The elections this weekend in Greece and Egypt will also impact the markets, as discussed above. 


Investment Strategy

No change here.  We still see stimulus as being the most important factor on the market.  Though there is still some uncertainty at this point, indications point to further stimulus ahead, which means a higher stock market. 

Since there is that element of uncertainty, investors will continue to overanalyze every data point and clues for more stimulus, so volatility will persist.  Negative data will likely continue to push the market higher. 

Since the direction of the market is driven by the whims of the Fed, stock picking has become a futile effort.  Correlation among stocks is rising, so stocks are increasingly rising and falling together.  Broader index plays based on macro events are the best option right now. 

If we were to get a buying opportunity, we still like large cap higher-quality and dividend paying stocks.  Smaller and little-known stocks with low correlation to the market (and Europe) are also promising.  There is always the opportunity to find an undervalued individual stock at any time, as well. 

Gold will do well as debt and economic problems are leading to further bailouts and stimulus programs.  If the price were to move lower we may add more but would not at these current prices. 

We like other commodities for the long term but fear a slowdown in China and the other BRIC countries (Brazil, Russia, and India), will result in lower prices in the short term. 

Although Treasury bond yields are near historic lows (so prices are near historic highs) and keep moving lower, a short position (bet on a decline in value) only provides a nice hedge here.  We think the potential for profit is low at this time. 

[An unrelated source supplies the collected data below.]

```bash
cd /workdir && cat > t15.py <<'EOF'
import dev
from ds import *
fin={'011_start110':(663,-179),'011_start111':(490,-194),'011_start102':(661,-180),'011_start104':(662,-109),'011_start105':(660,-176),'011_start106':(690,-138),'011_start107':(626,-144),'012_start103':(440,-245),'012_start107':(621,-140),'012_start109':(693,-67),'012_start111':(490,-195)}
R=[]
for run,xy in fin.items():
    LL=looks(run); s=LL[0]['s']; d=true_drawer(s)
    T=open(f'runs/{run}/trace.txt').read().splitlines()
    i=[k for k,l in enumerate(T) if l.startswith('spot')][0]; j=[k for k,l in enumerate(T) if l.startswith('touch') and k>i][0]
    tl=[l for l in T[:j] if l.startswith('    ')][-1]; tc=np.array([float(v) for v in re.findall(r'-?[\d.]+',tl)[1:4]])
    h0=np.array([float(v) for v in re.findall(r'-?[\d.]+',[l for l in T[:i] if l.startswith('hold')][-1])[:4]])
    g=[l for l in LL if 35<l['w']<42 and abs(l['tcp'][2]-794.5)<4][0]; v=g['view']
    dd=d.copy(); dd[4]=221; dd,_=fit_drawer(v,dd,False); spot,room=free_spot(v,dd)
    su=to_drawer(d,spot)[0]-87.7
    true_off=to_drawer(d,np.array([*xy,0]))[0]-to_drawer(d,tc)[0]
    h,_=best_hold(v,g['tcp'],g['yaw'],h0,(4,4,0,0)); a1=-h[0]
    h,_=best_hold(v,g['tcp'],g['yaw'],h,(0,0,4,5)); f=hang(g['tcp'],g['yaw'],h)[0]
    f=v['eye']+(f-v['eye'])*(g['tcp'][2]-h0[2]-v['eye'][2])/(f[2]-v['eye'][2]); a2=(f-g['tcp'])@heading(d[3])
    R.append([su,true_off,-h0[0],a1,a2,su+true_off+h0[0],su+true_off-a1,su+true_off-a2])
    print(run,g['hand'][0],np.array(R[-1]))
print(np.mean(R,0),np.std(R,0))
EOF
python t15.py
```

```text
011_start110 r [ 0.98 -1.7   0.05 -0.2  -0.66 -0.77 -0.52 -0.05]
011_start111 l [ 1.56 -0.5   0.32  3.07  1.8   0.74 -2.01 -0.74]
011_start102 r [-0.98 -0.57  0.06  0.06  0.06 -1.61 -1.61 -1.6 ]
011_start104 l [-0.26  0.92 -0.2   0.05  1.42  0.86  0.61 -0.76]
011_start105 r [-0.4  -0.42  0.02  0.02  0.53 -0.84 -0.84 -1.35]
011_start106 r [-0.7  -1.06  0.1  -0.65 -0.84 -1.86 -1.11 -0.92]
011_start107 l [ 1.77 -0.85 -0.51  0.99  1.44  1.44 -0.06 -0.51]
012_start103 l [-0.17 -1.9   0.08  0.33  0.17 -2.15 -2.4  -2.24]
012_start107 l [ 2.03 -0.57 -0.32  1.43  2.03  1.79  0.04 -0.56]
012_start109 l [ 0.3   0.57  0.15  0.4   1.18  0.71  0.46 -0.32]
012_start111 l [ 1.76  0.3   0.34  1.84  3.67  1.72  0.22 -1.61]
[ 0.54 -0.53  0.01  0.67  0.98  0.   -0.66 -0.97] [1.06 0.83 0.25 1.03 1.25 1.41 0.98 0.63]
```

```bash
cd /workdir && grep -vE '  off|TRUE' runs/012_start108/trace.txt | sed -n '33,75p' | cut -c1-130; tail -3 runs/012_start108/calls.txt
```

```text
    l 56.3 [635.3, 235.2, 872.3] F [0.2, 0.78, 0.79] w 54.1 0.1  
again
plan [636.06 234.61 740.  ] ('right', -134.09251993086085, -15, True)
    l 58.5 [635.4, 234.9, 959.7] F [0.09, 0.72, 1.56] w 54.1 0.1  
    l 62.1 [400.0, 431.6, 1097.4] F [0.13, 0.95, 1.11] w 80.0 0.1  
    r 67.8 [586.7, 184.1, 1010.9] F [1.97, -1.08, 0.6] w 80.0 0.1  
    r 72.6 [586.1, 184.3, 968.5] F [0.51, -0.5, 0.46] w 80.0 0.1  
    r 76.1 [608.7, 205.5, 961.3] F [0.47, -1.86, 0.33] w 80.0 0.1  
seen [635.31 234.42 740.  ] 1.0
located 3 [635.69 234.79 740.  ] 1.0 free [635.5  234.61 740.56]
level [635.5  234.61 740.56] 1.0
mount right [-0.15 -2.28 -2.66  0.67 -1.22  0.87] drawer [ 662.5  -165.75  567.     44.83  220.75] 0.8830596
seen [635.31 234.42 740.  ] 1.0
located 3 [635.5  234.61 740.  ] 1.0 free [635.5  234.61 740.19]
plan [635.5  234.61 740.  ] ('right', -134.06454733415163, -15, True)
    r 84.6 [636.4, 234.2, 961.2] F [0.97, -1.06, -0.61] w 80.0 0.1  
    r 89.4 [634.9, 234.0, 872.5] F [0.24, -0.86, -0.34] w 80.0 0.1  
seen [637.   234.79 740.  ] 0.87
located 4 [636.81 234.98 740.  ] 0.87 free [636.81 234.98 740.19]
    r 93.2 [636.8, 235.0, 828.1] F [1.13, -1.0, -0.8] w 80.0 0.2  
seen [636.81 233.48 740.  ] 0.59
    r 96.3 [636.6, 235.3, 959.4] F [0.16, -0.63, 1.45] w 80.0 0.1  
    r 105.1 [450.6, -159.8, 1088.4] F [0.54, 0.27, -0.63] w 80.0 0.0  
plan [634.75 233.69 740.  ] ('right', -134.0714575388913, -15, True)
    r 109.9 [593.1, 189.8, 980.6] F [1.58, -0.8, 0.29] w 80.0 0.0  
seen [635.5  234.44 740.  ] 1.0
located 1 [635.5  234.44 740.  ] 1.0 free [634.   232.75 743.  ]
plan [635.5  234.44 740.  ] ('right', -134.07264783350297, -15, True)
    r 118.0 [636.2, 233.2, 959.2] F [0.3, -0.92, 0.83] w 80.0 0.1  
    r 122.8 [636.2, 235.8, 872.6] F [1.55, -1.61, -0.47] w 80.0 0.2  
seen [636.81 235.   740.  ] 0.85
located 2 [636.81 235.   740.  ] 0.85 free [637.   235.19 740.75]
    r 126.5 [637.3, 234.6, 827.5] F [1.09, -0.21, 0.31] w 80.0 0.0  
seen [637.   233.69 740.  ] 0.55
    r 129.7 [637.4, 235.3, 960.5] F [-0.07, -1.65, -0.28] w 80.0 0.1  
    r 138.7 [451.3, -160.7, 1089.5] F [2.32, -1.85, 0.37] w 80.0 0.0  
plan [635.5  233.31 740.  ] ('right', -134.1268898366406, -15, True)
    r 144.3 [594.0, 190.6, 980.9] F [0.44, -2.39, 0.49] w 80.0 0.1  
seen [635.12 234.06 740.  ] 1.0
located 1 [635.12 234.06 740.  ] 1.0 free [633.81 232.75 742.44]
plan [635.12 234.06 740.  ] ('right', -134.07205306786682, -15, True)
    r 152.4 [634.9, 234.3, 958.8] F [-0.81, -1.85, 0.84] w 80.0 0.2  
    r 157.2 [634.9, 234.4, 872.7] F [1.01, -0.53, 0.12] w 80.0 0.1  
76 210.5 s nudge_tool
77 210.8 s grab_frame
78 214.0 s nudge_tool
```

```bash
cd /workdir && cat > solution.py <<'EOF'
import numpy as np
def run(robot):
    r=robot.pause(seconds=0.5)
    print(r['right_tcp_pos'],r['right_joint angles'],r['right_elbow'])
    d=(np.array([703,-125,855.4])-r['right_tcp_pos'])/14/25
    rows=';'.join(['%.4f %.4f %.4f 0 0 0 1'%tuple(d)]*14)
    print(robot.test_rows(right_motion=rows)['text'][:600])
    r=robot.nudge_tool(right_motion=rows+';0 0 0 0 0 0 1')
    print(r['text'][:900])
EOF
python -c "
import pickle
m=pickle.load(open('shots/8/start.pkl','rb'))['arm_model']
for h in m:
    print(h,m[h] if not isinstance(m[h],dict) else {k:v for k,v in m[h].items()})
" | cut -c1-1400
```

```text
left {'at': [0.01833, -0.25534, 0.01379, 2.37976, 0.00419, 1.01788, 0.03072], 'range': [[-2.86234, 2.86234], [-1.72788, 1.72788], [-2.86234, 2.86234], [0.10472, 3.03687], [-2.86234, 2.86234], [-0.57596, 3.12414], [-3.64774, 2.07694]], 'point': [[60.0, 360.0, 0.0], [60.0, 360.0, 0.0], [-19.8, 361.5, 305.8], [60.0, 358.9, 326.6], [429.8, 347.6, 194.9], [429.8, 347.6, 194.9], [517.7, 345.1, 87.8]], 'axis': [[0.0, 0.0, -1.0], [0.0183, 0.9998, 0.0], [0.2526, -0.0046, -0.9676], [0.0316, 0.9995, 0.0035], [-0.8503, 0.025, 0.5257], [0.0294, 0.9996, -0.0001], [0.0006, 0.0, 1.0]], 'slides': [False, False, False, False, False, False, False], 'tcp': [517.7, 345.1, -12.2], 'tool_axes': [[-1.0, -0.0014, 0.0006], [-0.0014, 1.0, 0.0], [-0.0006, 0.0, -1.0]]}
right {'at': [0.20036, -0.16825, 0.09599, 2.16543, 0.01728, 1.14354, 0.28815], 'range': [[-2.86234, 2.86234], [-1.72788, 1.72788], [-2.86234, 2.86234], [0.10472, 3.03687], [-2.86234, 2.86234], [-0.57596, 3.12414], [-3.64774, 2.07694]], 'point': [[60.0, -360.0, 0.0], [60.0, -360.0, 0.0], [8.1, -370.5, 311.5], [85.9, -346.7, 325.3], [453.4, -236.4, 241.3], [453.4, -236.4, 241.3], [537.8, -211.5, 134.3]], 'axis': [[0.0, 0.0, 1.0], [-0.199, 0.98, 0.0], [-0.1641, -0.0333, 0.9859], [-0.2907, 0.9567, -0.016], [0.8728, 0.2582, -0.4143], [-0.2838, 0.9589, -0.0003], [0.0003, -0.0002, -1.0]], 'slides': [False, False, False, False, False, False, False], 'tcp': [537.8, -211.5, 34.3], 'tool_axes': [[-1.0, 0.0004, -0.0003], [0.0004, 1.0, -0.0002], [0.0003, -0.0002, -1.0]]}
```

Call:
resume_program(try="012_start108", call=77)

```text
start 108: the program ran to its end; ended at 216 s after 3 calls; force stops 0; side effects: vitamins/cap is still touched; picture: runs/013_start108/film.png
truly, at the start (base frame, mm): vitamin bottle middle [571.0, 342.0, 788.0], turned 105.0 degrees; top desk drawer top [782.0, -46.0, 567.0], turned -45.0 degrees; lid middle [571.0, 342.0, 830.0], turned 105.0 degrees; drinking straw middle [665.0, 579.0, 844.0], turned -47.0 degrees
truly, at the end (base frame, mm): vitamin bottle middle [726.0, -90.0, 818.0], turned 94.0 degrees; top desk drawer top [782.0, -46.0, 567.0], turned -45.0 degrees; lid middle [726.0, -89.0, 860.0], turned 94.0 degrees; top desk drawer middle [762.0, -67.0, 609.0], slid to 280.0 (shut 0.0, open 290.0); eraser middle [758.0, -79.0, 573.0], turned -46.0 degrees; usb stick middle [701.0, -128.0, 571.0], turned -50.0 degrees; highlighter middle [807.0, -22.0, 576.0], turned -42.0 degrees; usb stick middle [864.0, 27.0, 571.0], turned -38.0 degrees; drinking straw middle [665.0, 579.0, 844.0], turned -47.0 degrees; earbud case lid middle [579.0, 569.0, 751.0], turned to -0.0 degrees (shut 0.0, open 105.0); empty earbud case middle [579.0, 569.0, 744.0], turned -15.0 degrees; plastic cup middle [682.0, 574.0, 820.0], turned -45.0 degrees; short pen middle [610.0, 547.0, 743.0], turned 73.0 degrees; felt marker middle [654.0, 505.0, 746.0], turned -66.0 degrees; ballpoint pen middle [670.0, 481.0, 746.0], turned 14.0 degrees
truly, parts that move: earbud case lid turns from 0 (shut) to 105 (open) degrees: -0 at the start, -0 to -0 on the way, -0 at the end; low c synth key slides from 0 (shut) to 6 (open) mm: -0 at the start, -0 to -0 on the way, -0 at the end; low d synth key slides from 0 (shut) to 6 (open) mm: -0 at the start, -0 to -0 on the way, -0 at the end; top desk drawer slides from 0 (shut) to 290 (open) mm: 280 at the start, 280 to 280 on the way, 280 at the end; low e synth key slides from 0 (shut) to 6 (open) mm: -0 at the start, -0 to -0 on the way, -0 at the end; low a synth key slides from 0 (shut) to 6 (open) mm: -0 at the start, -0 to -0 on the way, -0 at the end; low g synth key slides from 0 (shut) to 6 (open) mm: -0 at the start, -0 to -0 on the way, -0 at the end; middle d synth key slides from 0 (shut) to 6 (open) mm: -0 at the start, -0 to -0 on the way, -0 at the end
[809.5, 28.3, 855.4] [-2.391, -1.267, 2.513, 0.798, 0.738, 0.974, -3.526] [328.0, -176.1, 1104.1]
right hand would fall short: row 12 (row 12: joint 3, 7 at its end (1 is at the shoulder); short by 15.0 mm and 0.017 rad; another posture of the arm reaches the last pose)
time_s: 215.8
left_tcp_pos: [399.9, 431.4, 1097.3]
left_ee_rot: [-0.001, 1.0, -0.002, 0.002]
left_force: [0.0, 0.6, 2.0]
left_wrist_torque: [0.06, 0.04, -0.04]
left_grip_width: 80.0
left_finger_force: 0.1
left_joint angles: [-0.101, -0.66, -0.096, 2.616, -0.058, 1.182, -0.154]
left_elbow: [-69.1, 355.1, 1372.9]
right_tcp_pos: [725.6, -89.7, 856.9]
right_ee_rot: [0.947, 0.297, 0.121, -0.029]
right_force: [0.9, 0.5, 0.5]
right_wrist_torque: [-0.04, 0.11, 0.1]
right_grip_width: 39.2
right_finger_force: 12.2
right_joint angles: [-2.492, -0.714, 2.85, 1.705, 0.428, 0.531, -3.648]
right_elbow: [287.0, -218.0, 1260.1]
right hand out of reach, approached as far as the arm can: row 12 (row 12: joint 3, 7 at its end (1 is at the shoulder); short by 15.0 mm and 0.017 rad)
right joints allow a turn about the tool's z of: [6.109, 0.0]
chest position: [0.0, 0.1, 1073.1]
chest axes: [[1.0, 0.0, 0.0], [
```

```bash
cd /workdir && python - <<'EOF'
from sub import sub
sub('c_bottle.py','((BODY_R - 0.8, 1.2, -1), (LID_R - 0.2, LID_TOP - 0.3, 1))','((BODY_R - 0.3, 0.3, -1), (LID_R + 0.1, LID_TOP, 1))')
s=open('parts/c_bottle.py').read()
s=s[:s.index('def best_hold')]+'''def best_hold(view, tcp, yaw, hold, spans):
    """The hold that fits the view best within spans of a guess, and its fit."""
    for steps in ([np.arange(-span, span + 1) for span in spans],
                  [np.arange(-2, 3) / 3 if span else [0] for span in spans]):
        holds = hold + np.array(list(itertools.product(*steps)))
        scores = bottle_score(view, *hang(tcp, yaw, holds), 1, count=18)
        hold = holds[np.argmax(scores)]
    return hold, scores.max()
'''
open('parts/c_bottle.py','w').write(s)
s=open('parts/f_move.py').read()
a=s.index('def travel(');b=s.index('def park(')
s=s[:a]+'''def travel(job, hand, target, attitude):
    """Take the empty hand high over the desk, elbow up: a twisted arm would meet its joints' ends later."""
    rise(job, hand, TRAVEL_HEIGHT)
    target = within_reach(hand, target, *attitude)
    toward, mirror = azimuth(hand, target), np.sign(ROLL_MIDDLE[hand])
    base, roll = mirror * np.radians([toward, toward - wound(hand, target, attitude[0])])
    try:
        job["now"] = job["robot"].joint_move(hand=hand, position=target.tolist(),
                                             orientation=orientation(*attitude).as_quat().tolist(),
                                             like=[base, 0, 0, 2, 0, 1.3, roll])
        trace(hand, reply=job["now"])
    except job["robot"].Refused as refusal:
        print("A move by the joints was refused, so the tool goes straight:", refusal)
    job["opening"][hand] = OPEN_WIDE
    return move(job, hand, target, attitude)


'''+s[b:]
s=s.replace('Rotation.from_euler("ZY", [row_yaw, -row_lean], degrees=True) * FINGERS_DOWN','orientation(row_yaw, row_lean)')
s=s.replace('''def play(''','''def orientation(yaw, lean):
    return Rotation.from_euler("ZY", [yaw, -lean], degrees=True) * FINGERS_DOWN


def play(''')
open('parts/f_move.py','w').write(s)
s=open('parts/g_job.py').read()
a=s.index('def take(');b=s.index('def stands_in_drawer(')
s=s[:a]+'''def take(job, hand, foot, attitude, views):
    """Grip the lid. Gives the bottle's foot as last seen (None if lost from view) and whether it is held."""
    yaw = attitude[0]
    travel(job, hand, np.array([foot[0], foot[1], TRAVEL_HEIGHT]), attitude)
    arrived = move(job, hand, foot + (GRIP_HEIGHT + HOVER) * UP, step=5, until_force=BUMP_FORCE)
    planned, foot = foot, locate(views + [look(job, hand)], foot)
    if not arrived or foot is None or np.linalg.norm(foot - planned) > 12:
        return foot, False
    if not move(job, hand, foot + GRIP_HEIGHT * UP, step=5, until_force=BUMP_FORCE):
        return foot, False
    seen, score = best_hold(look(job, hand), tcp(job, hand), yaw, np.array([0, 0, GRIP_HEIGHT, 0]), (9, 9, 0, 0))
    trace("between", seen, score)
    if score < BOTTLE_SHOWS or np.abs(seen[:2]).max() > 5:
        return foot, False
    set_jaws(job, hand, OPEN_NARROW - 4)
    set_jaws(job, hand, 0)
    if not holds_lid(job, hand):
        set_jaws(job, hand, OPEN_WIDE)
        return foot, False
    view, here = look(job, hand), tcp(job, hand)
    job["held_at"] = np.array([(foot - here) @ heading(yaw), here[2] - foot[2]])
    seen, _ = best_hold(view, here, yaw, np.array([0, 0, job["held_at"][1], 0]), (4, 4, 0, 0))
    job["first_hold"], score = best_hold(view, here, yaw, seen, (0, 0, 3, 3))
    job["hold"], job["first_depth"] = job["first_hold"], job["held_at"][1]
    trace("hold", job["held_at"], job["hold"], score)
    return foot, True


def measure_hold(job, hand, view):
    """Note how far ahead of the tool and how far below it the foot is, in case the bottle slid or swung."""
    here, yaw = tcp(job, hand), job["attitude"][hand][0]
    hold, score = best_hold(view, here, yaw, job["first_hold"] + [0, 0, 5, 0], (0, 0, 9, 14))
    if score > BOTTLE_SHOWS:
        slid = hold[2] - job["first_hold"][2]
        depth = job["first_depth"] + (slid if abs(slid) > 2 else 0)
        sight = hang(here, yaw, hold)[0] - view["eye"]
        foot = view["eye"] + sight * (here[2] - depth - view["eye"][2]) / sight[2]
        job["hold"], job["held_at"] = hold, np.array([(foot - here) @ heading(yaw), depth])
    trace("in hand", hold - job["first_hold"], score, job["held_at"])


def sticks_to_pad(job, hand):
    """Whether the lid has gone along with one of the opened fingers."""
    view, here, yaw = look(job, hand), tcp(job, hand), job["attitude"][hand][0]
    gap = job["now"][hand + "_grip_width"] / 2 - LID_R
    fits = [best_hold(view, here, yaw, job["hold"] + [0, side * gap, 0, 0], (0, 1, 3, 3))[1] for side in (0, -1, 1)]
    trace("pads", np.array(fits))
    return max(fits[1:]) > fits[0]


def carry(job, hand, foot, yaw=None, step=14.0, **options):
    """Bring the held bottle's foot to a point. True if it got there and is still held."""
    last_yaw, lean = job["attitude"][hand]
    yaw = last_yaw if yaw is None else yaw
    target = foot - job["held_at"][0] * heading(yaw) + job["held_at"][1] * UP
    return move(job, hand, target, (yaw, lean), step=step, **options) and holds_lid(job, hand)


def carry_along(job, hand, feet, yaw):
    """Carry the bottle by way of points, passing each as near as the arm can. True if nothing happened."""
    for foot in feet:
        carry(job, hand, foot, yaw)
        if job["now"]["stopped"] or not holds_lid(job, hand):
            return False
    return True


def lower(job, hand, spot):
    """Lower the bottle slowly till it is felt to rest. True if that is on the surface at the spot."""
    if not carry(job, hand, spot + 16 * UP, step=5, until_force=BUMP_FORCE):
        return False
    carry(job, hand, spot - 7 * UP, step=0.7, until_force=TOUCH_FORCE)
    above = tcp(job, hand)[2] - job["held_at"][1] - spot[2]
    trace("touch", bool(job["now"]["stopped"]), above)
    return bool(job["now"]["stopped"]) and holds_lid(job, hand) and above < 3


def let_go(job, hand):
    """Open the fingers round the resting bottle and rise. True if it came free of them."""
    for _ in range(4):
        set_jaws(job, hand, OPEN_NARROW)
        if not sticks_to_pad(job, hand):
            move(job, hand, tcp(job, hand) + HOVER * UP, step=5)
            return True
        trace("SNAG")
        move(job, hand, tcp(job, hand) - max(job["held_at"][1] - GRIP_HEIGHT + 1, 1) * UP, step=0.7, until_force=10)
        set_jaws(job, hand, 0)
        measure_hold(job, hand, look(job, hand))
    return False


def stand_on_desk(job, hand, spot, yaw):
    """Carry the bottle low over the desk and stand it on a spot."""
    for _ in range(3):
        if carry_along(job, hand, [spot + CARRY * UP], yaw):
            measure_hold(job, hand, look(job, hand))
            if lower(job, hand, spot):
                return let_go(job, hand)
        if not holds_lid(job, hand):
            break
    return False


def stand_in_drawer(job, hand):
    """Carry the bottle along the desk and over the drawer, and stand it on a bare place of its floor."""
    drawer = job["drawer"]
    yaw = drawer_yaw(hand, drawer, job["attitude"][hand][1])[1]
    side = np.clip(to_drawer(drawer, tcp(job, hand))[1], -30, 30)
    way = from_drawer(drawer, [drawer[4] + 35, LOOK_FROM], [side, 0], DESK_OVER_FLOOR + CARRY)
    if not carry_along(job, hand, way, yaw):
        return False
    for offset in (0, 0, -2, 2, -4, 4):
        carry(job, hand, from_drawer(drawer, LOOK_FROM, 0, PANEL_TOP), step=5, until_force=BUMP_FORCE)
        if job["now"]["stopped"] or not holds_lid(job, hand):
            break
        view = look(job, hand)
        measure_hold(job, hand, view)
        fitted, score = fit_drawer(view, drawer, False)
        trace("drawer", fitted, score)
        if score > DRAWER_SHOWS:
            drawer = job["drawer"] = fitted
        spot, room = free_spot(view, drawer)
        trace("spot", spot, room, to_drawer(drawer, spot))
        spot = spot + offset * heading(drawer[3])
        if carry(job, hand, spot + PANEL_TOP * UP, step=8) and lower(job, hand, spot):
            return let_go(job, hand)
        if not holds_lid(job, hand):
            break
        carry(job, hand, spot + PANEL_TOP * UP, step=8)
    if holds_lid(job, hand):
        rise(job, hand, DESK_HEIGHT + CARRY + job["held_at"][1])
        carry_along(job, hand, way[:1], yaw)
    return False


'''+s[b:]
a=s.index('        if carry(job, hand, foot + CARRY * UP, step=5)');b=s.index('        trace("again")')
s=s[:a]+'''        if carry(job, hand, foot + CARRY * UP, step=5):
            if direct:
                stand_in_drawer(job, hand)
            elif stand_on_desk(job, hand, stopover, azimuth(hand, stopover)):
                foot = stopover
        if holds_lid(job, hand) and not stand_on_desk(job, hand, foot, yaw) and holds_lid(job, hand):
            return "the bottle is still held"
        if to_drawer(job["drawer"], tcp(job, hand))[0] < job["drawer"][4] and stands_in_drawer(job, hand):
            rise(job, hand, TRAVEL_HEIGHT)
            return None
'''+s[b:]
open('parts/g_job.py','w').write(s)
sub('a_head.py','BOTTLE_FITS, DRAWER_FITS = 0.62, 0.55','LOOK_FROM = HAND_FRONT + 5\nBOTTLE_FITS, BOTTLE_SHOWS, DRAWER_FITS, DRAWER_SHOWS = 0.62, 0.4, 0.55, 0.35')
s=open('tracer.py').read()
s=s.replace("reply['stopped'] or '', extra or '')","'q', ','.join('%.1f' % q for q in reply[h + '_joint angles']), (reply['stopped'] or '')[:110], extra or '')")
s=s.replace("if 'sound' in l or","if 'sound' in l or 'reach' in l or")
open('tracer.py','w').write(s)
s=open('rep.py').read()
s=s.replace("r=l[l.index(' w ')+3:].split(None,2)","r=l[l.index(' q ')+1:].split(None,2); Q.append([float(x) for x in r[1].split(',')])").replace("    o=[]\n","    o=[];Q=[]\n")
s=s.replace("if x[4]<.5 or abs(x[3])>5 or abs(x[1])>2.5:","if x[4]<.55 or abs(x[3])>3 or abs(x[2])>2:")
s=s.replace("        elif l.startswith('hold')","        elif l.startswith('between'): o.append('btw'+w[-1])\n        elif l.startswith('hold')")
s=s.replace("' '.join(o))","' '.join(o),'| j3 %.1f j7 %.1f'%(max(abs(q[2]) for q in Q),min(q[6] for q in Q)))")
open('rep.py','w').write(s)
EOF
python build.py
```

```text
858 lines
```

On the bond theme, we think TIPs are important as we still expect inflation to increase. Municipal bonds also work and there are some nice yielding bonds out there now (try to avoid muni funds and buy the actual bond if possible).

Finally, in international stocks, we favor developed international markets as opposed to emerging.

These day-to-day and week-to-week fluctuations have little impact on positions we intend to hold for several years or longer.  Our short and medium term investments are the only positions affected by these daily and weekly fluctuations. 


This commentary is for informational purposes and is not investment advice, an indicator of future performance, a solicitation, an offer to buy or sell, or a recommendation for any security. It should not be used as a primary basis for making investment decisions. Consider your own financial circumstances and goals carefully before investing. Past performance cannot guarantee results.